This chicken salad with Brussel sprouts and avocado is a healthy yet filling lunch option for the warmer months of the year.

This recipe is gluten-free and dairy-free. It can be make ahead and eaten as leftovers for a nourishing lunch.

The best way to cook chicken breast for salads is sous vide. If you don’t have an appliance that allows you to cook sous vide (I use an Instant Pot Duo), the second best option is to poach the chicken breast.

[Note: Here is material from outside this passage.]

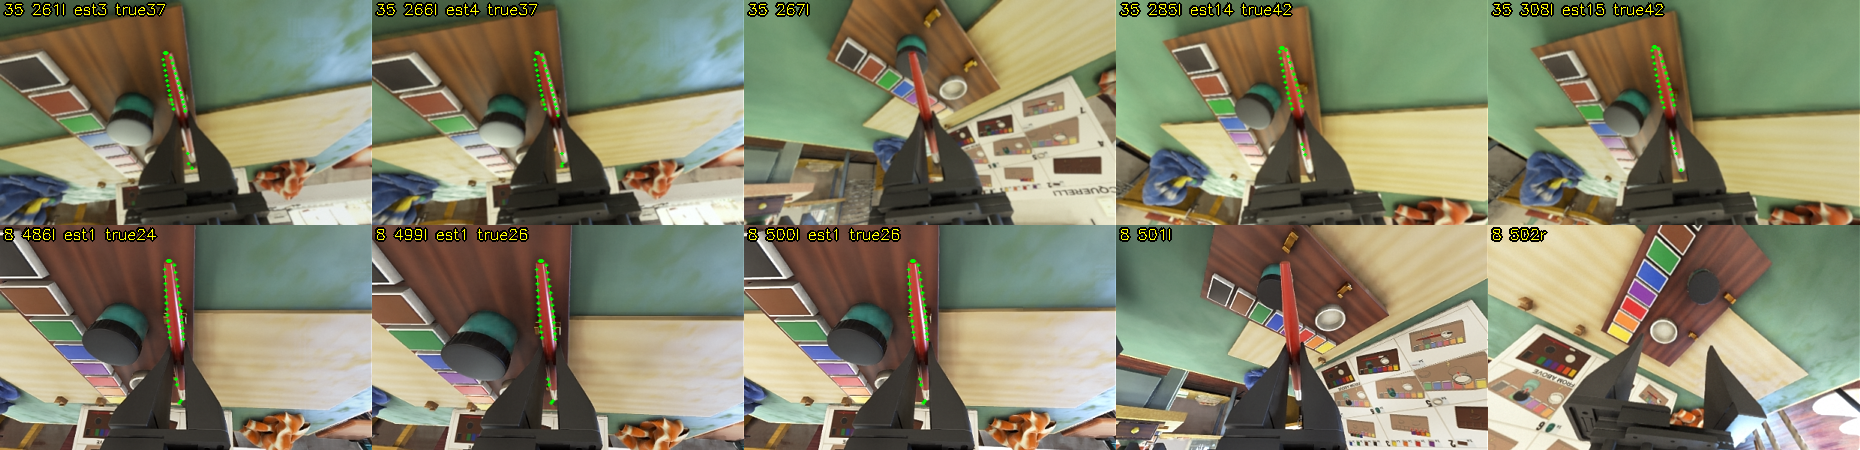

I recommend making your own mayonnaise, it is super easy and, in many cases, healthier than store-bought. If you prefer not to use mayonnaise, you can use plain natural yoghurt or sour cream instead.

Other substitutions:

  • Brussel sprouts: broccoli
  • Dried cranberries: sultanas or raisins
  • Hazelnuts: other nuts, e.g. almonds
Chicken salad with Brussel sprouts and avocado

Chicken salad with Brussel sprouts and avocado

Prep Time 30 minutes
Cook Time 1 hour
Total Time 1 hour 30 minutes
Course Lunch, Main Course
Cuisine American

Ingredients
  

  • 500 grams chicken breast
  • 500 grams Brussel sprouts
  • 5-6 celery stalks
  • 1 avocado
  • 6 tbsp mayonnaise, preferably homemade
  • 4 tbsp dried cranberries
  • juice of 1/2 lemon
  • 4 tbsp hazelnuts
  • salt and pepper to taste

Instructions
 

  • Preheat oven to 200°C fan-forced.
  • If cooking chicken sous vide: pat-dry, season with 5 grams of salt, place in a vacuum sealed bag cook at 68°C for 1 hour.
  • If poaching chicken: bring enough salted water to cover the chicken to a boil in a medium pot. Turn off heat, place chicken in water, cover and wait for about 20 minutes. If you have a thermometer, check internal temperature is 74°C, otherwise check chicken is cooked in the middle.
  • While the chicken cooks, take the stems out of the Brussel sprouts, halve them and wash them. Place them on a baking tray lined with baking paper or tin foil. Bake until the halves are browned and the loose leafs are nice and crunchy. Set aside to cool down.
  • Let chicken cool down, then chop into bite size pieces.
  • Wash and slice celery stalks.
  • Toast hazelnuts in a dry pan until brown and fragant. Be careful not to burn them. Set aside to cool.
  • Dice avocado.
  • Mix chicken, Brussel sprouts, celery, avocado and cranberries. Season with lemon juice, salt and pepper. Serve and top with hazelnuts.
Keyword Brussel sprouts, celery, chicken, dairy free, gluten free, mayonnaise, salad

This website is for educational and informational purposes only. Click here if you need personalised nutrition advice.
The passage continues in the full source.